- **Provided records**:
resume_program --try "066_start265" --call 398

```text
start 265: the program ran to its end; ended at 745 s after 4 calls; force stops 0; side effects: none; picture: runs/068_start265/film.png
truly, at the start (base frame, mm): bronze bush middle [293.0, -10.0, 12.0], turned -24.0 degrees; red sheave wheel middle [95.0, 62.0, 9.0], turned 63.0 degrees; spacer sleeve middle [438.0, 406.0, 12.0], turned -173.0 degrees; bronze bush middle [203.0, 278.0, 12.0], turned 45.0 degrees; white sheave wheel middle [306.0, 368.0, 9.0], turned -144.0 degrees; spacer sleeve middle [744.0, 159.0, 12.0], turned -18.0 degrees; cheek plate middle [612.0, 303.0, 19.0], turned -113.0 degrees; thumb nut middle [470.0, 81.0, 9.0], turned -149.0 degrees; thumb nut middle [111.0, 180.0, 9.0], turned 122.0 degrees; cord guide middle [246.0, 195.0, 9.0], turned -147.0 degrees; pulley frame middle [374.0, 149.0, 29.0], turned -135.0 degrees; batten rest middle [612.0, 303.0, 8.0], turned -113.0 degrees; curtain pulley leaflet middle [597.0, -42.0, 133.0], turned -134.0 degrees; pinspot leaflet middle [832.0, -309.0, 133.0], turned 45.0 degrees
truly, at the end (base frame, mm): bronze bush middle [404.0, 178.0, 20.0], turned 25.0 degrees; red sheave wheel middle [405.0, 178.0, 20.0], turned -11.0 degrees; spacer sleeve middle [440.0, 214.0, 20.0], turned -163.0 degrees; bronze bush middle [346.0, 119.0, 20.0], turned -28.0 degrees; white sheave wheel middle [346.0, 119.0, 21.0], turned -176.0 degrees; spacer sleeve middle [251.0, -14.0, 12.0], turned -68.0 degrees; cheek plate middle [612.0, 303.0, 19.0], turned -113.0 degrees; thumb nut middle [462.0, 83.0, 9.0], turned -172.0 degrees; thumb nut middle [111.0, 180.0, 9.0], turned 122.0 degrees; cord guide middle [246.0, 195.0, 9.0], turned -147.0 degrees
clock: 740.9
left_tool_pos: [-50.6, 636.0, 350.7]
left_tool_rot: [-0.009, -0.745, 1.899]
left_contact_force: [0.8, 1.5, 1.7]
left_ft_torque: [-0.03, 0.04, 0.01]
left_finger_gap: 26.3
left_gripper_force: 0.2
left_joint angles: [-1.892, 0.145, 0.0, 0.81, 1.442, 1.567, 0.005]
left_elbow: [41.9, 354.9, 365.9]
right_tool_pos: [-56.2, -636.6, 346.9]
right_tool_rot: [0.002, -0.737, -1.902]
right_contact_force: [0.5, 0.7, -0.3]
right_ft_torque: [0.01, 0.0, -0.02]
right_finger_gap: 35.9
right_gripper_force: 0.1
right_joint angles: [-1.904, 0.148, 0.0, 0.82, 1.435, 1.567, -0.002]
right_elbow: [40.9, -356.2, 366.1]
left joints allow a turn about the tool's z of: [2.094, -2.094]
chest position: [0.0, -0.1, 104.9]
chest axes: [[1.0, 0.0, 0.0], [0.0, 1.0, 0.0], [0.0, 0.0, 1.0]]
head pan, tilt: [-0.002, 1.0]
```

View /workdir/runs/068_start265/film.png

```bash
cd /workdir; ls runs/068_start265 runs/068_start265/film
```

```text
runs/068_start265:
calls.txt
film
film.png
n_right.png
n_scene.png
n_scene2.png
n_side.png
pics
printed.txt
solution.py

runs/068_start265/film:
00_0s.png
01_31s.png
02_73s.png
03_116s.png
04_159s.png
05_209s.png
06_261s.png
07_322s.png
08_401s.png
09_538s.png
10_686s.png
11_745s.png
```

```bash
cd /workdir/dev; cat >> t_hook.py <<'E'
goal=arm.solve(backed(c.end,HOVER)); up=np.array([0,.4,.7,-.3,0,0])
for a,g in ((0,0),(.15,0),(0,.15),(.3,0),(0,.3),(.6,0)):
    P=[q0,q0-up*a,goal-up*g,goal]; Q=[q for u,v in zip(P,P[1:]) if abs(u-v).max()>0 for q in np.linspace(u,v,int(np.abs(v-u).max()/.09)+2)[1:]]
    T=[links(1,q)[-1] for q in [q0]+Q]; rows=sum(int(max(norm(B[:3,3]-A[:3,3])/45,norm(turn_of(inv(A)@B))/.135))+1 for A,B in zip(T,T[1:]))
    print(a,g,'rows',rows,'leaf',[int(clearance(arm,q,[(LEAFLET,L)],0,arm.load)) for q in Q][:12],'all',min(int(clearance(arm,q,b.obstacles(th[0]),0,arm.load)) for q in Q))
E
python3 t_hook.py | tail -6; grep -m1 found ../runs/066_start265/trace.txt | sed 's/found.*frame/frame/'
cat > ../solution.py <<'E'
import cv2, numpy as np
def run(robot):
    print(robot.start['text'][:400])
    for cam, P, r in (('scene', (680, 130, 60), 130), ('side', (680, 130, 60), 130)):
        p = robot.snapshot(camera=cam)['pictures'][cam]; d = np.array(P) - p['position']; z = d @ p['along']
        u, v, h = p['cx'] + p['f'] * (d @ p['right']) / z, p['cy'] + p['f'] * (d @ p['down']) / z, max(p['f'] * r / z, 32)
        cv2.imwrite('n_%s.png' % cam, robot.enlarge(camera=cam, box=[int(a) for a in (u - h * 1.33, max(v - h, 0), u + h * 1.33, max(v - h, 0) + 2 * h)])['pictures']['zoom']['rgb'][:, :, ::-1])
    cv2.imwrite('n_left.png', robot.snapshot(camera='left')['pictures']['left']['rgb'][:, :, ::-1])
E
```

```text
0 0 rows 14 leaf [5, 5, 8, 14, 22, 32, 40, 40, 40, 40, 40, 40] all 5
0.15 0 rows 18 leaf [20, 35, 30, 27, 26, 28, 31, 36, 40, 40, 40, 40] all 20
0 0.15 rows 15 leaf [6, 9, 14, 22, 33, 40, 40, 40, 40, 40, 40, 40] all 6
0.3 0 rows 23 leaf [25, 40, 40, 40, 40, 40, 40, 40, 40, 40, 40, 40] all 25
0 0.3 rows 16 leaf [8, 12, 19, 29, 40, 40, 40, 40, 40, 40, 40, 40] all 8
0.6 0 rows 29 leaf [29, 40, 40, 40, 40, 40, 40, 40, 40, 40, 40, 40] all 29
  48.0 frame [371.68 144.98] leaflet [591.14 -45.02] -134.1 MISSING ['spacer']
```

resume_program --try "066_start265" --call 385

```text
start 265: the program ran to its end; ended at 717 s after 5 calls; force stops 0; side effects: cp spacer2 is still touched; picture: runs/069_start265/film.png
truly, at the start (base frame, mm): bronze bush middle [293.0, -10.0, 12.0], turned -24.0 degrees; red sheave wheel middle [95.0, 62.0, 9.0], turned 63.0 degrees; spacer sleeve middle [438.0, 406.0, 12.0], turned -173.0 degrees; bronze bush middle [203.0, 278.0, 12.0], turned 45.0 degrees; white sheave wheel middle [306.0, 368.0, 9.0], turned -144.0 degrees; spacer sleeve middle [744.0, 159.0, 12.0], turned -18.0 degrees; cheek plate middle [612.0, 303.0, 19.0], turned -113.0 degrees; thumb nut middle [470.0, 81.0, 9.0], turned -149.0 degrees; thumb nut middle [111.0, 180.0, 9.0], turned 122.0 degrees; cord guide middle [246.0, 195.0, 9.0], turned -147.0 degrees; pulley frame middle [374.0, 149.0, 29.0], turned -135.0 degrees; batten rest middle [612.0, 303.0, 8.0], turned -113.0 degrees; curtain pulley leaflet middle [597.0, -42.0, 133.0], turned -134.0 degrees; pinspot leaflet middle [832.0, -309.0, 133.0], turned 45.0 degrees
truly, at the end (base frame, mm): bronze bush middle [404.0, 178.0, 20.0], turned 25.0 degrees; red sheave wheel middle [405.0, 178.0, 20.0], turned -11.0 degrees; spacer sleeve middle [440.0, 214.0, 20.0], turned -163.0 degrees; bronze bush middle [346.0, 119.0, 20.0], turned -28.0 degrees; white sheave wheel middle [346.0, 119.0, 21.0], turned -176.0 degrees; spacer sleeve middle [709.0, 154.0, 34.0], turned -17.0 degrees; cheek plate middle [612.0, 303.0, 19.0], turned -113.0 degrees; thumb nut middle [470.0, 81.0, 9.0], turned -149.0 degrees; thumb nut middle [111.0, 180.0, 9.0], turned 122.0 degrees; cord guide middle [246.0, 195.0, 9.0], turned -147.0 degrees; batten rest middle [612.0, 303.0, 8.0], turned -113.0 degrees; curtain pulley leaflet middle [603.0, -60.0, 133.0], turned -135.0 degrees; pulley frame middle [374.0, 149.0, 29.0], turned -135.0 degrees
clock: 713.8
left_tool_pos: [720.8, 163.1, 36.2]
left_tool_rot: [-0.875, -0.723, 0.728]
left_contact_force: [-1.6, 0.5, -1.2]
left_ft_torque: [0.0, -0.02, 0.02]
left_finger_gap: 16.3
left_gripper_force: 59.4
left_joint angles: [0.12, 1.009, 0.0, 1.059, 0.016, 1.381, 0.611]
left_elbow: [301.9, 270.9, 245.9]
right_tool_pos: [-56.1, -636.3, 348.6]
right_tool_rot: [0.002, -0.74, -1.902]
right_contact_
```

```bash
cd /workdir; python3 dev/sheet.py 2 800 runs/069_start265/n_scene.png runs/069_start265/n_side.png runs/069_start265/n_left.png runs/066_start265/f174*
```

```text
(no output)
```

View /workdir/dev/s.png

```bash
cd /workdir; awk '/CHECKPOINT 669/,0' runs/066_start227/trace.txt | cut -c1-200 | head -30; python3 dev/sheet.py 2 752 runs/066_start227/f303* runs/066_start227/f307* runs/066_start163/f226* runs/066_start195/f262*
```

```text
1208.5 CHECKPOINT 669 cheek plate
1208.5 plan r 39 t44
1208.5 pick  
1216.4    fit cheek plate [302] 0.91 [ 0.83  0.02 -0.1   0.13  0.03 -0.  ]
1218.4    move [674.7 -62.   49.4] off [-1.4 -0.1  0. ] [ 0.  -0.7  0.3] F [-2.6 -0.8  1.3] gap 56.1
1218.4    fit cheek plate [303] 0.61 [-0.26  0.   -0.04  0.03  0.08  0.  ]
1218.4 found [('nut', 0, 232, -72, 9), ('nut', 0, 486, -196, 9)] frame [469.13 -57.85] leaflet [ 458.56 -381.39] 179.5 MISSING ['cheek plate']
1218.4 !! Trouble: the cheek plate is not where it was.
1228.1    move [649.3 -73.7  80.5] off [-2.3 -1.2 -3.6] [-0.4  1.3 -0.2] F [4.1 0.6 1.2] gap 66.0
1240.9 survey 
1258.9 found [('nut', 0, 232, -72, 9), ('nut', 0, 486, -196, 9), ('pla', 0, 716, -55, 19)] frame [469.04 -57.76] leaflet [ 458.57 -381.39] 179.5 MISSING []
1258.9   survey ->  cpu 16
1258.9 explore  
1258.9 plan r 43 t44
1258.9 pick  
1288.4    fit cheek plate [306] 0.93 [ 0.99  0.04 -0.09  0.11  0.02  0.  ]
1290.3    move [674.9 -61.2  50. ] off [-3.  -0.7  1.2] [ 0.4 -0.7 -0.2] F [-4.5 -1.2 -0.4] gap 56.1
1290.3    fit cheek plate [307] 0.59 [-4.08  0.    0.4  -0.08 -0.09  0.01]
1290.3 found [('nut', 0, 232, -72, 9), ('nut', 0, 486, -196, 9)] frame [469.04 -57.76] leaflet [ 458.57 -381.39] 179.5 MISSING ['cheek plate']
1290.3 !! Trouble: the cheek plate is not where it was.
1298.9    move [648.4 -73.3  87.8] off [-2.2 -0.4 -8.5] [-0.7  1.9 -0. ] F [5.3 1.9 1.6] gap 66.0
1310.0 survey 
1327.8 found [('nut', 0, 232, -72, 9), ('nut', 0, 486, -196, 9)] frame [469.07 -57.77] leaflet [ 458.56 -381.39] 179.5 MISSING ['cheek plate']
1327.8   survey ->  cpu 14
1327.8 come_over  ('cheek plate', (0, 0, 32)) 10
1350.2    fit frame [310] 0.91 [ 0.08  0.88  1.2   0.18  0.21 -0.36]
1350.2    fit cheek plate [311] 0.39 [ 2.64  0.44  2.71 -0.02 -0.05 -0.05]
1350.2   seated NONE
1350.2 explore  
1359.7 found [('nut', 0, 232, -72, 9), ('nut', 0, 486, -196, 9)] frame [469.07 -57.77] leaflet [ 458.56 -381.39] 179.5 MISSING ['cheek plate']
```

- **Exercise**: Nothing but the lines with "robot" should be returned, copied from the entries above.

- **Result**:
def run(robot):
    print(robot.start['text'][:400])
        p = robot.snapshot(camera=cam)['pictures'][cam]; d = np.array(P) - p['position']; z = d @ p['along']
        cv2.imwrite('n_%s.png' % cam, robot.enlarge(camera=cam, box=[int(a) for a in (u - h * 1.33, max(v - h, 0), u + h * 1.33, max(v - h, 0) + 2 * h)])['pictures']['zoom']['rgb'][:, :, ::-1])
    cv2.imwrite('n_left.png', robot.snapshot(camera='left')['pictures']['left']['rgb'][:, :, ::-1])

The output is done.